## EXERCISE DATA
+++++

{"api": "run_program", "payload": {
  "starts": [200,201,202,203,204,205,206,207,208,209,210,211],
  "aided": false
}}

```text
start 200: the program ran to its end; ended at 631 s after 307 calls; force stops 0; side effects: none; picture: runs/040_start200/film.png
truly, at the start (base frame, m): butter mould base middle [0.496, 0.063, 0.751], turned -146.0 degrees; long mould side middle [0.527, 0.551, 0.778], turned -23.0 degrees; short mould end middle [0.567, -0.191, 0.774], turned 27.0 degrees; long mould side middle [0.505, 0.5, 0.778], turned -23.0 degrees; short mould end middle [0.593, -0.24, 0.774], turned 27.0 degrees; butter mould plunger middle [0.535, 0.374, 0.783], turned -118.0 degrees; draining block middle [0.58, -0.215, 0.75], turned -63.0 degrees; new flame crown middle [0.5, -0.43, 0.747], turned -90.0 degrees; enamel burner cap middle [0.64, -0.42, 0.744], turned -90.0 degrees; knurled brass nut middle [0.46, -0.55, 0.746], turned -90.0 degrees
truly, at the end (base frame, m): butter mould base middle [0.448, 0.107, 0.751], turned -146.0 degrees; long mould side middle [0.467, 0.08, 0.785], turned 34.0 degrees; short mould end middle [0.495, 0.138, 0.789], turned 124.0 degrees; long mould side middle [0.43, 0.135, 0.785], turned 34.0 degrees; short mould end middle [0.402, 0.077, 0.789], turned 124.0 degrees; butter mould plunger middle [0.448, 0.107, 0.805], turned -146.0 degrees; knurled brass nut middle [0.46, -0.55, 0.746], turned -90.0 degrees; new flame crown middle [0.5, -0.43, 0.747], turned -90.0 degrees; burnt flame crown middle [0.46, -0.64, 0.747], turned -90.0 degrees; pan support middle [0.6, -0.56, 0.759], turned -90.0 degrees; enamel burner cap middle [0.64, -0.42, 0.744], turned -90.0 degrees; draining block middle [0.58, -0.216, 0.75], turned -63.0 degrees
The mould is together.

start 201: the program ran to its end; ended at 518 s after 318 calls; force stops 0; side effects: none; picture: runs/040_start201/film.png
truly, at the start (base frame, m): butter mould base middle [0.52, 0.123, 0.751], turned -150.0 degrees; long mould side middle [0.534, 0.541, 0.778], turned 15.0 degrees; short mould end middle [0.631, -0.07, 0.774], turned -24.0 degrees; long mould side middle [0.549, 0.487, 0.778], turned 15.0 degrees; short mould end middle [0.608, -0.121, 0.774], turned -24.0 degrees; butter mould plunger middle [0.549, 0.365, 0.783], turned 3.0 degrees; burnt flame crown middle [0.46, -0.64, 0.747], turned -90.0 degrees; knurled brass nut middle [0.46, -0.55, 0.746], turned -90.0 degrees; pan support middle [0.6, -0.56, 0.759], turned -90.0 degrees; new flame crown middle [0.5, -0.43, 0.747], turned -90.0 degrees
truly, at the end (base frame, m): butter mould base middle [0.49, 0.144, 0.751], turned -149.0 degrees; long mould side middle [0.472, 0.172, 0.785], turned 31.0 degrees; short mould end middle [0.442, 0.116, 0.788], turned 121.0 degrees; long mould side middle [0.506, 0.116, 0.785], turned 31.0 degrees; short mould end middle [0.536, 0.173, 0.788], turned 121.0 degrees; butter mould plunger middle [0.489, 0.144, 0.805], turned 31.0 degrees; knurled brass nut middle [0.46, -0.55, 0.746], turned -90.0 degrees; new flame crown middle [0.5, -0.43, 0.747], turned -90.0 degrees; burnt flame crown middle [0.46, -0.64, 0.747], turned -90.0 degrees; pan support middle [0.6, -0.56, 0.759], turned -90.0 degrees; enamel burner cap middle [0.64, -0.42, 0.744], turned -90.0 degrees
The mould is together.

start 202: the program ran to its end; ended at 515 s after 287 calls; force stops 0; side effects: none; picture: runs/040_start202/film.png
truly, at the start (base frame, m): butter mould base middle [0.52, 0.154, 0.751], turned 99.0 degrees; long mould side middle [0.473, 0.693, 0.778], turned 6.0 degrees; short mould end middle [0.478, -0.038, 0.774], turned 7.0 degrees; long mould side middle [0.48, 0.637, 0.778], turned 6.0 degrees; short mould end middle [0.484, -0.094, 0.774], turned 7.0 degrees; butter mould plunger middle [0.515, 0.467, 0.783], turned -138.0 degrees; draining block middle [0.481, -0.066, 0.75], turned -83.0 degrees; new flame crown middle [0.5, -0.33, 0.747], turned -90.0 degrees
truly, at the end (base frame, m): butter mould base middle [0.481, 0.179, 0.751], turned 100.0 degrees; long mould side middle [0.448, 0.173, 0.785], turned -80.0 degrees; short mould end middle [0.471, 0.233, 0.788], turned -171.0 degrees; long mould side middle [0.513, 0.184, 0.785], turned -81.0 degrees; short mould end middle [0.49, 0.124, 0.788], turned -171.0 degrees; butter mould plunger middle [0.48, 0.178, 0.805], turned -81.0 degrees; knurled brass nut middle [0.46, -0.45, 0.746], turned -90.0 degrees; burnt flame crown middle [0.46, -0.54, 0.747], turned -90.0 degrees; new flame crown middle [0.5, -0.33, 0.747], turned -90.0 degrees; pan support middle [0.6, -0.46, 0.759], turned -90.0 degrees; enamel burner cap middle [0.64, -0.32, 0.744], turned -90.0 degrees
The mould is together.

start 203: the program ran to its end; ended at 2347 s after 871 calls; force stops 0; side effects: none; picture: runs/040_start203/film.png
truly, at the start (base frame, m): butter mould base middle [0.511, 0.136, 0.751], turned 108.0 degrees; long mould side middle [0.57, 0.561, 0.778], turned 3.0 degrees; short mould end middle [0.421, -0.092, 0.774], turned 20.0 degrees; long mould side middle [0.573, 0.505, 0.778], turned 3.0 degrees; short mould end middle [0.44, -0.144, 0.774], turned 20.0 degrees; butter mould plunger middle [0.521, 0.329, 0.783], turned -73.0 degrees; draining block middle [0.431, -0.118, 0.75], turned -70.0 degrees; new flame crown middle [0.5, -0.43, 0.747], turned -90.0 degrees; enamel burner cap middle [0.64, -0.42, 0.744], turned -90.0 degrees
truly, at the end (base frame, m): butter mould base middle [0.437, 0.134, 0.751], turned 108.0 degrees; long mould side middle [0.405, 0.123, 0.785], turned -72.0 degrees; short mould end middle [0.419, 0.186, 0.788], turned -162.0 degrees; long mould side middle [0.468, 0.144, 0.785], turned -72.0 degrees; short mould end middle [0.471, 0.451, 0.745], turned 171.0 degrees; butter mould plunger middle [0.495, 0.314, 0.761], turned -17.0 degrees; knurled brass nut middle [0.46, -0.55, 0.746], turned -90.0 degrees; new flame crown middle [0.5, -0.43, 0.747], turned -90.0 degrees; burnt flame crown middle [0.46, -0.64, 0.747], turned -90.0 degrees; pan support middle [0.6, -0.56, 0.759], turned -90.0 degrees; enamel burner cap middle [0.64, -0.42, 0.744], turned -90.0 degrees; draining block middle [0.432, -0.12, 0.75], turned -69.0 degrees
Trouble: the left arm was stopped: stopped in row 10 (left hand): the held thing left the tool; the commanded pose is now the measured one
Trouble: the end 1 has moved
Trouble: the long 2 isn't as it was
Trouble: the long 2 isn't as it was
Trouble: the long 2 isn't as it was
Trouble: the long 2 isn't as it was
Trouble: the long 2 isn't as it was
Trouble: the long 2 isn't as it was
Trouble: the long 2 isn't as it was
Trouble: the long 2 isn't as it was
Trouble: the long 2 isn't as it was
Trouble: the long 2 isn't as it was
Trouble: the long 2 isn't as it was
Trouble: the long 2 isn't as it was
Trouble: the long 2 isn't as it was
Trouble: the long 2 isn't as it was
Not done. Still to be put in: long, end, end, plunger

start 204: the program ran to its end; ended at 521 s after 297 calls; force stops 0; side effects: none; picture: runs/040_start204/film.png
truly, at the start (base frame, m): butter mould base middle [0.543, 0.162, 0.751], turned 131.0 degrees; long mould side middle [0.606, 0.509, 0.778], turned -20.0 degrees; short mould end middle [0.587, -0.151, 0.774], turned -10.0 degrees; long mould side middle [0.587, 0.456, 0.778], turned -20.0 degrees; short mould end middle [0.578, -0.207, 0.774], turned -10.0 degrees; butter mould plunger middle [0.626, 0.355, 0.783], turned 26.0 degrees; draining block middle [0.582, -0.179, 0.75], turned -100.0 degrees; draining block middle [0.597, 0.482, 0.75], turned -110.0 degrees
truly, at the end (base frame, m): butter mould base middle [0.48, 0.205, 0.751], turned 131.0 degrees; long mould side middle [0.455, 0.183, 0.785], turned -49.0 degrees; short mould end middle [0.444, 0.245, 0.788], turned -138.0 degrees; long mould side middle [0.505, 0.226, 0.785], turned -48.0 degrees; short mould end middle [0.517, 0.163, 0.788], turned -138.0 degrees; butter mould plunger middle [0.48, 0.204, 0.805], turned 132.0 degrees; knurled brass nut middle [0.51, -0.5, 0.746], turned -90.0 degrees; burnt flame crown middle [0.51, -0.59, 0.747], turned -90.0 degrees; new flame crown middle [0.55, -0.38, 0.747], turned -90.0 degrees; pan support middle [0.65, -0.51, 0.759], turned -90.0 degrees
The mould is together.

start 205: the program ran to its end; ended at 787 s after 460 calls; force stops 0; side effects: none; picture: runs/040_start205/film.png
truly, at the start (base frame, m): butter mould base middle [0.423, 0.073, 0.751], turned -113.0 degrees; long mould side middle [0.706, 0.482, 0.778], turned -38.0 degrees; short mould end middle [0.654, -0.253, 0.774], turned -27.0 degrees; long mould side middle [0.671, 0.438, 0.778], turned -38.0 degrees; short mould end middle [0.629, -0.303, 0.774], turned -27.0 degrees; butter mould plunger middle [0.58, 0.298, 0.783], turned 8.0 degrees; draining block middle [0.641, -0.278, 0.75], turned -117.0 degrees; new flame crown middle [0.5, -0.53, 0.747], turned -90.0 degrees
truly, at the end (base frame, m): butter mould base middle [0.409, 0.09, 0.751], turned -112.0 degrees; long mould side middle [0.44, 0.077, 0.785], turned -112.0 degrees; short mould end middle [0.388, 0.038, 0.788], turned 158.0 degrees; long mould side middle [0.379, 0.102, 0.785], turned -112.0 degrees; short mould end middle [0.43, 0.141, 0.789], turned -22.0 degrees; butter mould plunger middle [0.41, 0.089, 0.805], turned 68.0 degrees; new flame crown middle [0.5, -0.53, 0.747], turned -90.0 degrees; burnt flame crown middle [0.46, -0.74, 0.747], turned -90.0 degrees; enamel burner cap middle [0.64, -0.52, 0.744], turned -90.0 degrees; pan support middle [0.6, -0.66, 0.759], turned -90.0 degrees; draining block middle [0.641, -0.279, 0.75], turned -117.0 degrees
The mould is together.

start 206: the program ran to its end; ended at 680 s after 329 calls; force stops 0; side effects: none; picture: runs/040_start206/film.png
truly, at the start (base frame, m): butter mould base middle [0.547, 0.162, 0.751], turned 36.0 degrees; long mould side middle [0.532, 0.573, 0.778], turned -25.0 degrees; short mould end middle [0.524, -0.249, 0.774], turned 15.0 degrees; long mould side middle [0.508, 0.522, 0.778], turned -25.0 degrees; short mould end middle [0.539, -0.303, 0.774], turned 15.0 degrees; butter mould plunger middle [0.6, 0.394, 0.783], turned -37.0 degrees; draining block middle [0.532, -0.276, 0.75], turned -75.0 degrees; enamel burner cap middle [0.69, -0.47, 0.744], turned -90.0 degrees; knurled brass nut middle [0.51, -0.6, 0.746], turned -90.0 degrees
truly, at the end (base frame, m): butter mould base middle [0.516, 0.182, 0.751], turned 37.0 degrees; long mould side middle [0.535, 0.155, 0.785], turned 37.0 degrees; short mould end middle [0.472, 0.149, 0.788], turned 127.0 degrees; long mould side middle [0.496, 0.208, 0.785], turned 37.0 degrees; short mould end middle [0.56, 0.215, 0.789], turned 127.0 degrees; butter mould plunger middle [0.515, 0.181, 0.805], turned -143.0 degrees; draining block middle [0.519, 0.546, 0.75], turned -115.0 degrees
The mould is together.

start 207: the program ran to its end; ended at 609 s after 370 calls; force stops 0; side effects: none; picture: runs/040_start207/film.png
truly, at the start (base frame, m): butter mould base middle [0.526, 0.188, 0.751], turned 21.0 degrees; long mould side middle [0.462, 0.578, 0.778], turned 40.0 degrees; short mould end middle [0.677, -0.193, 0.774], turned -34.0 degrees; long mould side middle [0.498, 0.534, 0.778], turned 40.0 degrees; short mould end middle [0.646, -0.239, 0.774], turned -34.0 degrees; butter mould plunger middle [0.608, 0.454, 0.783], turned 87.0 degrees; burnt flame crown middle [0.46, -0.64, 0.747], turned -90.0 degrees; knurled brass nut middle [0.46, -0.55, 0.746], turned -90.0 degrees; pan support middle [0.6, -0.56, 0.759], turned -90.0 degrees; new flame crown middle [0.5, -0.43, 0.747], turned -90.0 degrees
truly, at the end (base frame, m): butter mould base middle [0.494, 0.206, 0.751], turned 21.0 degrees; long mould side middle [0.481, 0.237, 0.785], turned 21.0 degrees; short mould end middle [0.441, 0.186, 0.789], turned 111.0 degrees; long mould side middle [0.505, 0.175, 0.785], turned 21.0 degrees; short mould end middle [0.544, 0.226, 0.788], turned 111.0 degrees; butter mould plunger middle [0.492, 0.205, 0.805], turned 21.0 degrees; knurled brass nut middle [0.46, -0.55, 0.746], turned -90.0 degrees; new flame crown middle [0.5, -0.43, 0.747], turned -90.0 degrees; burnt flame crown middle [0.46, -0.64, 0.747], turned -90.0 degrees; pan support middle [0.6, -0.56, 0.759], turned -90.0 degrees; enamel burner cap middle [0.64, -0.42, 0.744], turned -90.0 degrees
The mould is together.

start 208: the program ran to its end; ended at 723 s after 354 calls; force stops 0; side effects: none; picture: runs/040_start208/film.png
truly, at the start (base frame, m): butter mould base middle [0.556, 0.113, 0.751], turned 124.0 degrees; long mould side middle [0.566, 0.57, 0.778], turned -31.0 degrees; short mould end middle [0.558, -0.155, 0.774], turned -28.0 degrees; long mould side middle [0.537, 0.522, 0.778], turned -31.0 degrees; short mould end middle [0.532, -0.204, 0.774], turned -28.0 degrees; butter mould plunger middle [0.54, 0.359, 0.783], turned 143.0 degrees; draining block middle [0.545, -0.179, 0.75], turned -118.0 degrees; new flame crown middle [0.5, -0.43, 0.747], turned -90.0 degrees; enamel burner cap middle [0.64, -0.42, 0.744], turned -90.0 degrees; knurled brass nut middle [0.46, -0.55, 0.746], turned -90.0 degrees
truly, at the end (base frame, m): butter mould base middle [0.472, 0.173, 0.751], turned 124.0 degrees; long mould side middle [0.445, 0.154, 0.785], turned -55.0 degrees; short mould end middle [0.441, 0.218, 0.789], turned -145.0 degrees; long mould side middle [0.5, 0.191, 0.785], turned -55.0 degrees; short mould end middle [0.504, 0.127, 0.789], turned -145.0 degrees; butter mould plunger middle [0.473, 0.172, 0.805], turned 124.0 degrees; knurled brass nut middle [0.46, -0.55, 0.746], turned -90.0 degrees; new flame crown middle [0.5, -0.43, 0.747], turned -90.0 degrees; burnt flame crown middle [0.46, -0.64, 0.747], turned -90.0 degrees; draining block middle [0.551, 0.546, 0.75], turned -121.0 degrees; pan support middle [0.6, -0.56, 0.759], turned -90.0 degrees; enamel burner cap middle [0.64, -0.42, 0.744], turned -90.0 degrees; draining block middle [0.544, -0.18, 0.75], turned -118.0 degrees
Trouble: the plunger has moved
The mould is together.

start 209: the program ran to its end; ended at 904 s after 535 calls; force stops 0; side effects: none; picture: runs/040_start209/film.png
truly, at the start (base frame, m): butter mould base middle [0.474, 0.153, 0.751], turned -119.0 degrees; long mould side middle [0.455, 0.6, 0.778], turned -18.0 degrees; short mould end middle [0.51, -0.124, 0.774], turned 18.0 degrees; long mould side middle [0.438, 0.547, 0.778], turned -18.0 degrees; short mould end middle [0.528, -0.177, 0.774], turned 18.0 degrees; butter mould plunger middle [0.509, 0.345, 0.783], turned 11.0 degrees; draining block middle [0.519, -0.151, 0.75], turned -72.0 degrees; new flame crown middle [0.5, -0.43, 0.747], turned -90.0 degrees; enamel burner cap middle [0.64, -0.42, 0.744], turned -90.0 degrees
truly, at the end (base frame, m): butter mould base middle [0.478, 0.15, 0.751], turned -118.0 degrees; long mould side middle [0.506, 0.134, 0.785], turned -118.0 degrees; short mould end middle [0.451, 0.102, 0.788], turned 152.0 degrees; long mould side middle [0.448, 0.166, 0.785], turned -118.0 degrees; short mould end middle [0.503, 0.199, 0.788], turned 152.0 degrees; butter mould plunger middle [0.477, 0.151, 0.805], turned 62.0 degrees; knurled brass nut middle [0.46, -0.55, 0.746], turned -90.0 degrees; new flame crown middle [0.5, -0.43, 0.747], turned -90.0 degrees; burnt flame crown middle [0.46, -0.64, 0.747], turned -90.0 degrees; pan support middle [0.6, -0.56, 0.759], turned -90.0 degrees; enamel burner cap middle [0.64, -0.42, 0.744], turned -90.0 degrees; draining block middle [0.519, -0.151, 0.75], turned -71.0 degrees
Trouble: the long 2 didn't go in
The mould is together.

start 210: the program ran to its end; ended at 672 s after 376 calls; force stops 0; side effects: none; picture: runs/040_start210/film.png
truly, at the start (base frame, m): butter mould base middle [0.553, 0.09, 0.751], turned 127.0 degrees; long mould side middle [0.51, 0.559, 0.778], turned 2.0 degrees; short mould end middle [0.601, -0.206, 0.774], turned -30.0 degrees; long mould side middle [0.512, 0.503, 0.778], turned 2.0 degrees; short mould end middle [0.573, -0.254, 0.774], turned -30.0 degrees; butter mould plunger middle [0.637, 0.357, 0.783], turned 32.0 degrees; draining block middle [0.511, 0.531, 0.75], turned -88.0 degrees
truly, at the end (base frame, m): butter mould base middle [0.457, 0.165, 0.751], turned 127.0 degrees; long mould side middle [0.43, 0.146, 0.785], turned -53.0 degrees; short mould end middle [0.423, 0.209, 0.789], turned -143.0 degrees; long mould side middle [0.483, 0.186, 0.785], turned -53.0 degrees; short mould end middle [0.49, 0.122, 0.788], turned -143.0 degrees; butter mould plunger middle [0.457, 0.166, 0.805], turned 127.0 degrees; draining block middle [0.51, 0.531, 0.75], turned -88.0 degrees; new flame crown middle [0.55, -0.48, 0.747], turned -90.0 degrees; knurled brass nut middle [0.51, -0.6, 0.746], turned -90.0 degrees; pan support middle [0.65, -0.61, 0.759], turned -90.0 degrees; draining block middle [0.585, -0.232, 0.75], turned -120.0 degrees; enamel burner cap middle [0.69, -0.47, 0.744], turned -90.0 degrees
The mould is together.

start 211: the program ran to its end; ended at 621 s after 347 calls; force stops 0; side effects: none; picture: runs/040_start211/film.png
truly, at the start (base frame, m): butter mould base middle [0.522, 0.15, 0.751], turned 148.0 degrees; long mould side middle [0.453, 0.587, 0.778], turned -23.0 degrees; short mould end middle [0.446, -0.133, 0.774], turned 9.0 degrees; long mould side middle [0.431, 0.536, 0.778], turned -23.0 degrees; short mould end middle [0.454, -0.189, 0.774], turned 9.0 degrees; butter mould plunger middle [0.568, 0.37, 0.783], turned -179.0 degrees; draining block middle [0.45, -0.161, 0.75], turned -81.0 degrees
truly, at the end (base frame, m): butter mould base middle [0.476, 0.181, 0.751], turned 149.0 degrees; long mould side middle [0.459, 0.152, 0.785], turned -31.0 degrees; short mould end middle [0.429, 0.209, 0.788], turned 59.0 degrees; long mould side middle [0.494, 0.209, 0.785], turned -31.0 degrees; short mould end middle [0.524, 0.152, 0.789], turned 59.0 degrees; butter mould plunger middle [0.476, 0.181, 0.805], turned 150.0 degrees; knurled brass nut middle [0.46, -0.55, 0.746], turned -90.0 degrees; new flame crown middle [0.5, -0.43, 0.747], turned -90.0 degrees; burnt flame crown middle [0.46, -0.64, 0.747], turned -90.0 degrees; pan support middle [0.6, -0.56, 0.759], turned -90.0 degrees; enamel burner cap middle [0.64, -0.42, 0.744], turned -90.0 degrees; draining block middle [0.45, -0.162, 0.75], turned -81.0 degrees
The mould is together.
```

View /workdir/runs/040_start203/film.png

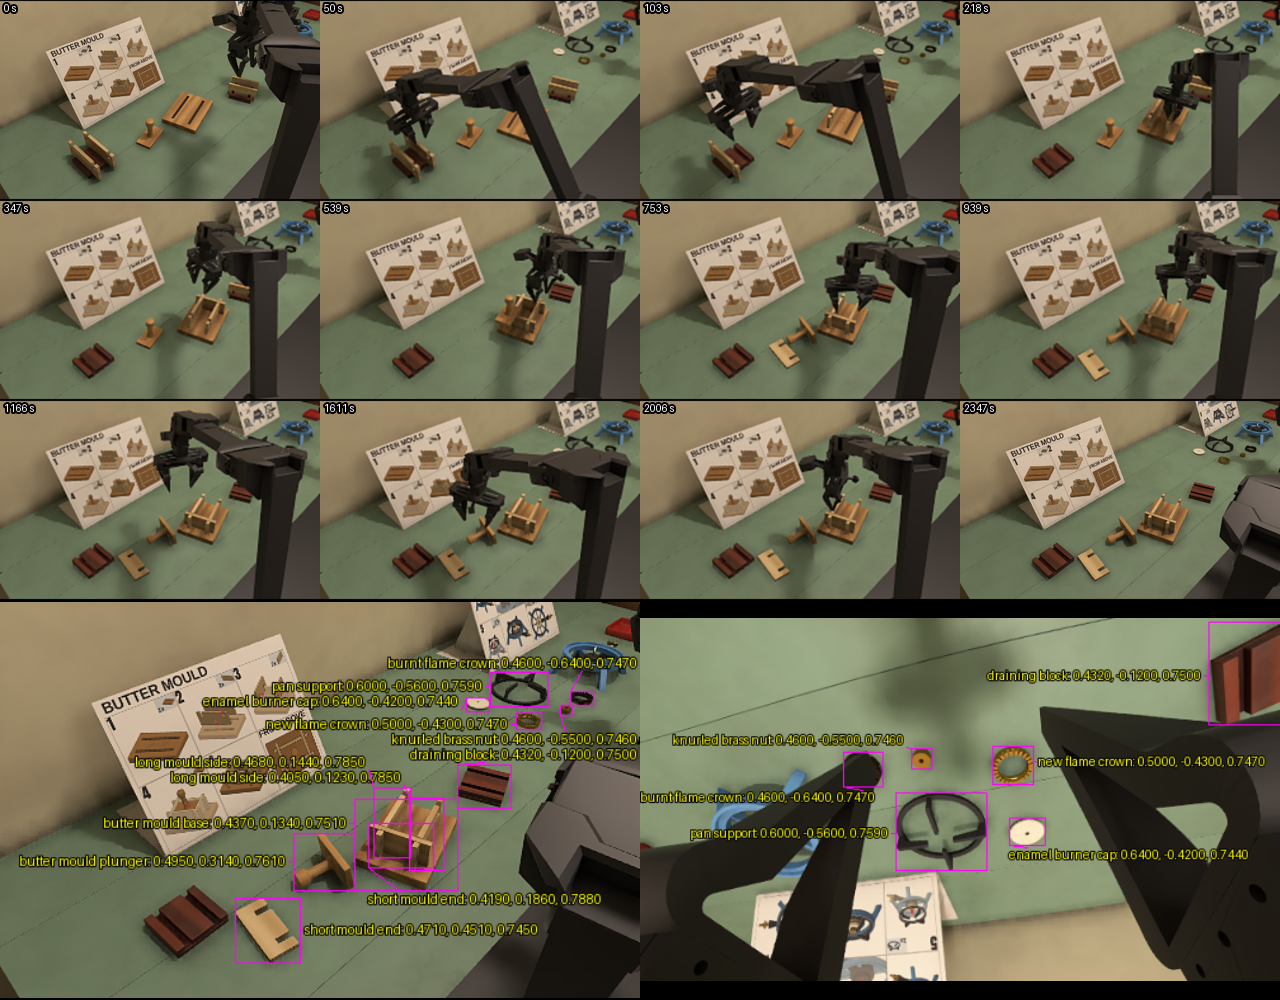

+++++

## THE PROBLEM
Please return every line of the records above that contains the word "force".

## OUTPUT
start 200: the program ran to its end; ended at 631 s after 307 calls; force stops 0; side effects: none; picture: runs/040_start200/film.png
start 201: the program ran to its end; ended at 518 s after 318 calls; force stops 0; side effects: none; picture: runs/040_start201/film.png
start 202: the program ran to its end; ended at 515 s after 287 calls; force stops 0; side effects: none; picture: runs/040_start202/film.png
start 203: the program ran to its end; ended at 2347 s after 871 calls; force stops 0; side effects: none; picture: runs/040_start203/film.png
start 204: the program ran to its end; ended at 521 s after 297 calls; force stops 0; side effects: none; picture: runs/040_start204/film.png
start 205: the program ran to its end; ended at 787 s after 460 calls; force stops 0; side effects: none; picture: runs/040_start205/film.png
start 206: the program ran to its end; ended at 680 s after 329 calls; force stops 0; side effects: none; picture: runs/040_start206/film.png
start 207: the program ran to its end; ended at 609 s after 370 calls; force stops 0; side effects: none; picture: runs/040_start207/film.png
start 208: the program ran to its end; ended at 723 s after 354 calls; force stops 0; side effects: none; picture: runs/040_start208/film.png
start 209: the program ran to its end; ended at 904 s after 535 calls; force stops 0; side effects: none; picture: runs/040_start209/film.png
start 210: the program ran to its end; ended at 672 s after 376 calls; force stops 0; side effects: none; picture: runs/040_start210/film.png
start 211: the program ran to its end; ended at 621 s after 347 calls; force stops 0; side effects: none; picture: runs/040_start211/film.png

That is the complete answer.